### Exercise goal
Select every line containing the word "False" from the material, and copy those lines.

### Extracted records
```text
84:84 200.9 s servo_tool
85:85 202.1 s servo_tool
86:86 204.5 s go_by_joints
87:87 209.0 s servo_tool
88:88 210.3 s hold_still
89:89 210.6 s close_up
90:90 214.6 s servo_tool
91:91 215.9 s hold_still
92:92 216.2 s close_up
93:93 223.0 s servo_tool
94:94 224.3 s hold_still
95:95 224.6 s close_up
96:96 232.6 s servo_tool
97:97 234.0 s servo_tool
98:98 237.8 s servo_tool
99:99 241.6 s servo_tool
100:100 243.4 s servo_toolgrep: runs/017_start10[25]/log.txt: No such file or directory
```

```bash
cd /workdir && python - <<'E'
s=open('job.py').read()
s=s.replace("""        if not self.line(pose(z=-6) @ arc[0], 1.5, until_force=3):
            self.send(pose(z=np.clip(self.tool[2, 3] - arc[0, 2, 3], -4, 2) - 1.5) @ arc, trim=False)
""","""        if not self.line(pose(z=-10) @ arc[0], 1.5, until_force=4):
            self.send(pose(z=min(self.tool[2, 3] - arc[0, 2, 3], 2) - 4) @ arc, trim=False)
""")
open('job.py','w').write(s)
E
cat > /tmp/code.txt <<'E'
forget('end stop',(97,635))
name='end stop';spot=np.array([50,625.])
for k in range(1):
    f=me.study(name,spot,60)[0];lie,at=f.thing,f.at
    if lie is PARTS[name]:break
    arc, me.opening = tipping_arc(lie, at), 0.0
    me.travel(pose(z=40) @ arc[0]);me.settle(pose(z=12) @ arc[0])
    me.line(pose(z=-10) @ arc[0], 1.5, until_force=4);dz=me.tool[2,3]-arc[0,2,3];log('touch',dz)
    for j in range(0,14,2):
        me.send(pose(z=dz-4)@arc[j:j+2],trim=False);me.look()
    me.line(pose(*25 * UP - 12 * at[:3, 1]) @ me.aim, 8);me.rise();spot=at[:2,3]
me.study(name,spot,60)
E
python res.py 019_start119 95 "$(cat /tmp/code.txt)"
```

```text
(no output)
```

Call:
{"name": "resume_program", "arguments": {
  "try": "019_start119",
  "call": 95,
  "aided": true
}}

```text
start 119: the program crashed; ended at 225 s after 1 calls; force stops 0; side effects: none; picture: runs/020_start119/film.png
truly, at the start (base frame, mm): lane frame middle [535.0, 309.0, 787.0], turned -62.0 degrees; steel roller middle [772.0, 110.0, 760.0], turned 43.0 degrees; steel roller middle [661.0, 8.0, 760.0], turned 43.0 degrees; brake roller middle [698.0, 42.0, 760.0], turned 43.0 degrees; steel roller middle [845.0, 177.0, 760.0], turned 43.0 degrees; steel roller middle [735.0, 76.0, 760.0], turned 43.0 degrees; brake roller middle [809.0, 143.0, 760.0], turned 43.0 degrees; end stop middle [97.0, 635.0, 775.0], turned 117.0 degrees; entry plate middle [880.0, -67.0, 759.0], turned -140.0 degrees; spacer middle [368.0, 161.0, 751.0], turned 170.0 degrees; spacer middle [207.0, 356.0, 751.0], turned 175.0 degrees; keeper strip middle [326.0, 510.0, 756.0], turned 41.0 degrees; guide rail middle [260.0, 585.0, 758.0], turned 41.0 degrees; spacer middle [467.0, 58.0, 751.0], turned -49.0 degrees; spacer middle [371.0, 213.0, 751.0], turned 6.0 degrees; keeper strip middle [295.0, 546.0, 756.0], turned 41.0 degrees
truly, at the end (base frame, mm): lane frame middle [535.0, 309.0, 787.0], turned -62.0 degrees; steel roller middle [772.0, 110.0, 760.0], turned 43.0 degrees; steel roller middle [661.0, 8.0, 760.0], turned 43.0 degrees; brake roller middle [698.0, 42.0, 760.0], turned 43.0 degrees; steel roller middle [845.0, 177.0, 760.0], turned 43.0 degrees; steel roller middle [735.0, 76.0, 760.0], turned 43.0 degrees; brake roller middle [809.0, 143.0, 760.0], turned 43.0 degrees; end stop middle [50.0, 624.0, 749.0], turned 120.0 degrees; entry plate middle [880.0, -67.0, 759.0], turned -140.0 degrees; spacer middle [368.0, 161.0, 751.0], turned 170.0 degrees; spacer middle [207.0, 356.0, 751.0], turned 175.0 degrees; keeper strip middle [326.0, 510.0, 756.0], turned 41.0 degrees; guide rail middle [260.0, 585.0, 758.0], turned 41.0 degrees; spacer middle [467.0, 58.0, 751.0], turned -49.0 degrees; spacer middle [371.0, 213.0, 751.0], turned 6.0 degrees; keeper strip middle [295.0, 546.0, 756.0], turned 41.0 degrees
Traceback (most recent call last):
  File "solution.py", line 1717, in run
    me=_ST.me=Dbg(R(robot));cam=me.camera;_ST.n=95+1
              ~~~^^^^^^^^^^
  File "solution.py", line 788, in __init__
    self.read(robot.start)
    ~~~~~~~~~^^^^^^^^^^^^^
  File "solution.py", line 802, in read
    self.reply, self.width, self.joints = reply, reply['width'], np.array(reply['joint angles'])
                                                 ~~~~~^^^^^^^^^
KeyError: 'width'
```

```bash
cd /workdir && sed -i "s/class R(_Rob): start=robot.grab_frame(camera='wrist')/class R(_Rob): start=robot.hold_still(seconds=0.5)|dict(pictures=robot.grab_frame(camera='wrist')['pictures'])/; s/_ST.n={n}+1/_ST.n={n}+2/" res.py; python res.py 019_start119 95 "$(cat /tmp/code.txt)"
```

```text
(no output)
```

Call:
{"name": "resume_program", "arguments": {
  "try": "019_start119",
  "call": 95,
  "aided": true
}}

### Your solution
            self.send(pose(z=np.clip(self.tool[2, 3] - arc[0, 2, 3], -4, 2) - 1.5) @ arc, trim=False)
            self.send(pose(z=min(self.tool[2, 3] - arc[0, 2, 3], 2) - 4) @ arc, trim=False)
        me.send(pose(z=dz-4)@arc[j:j+2],trim=False);me.look()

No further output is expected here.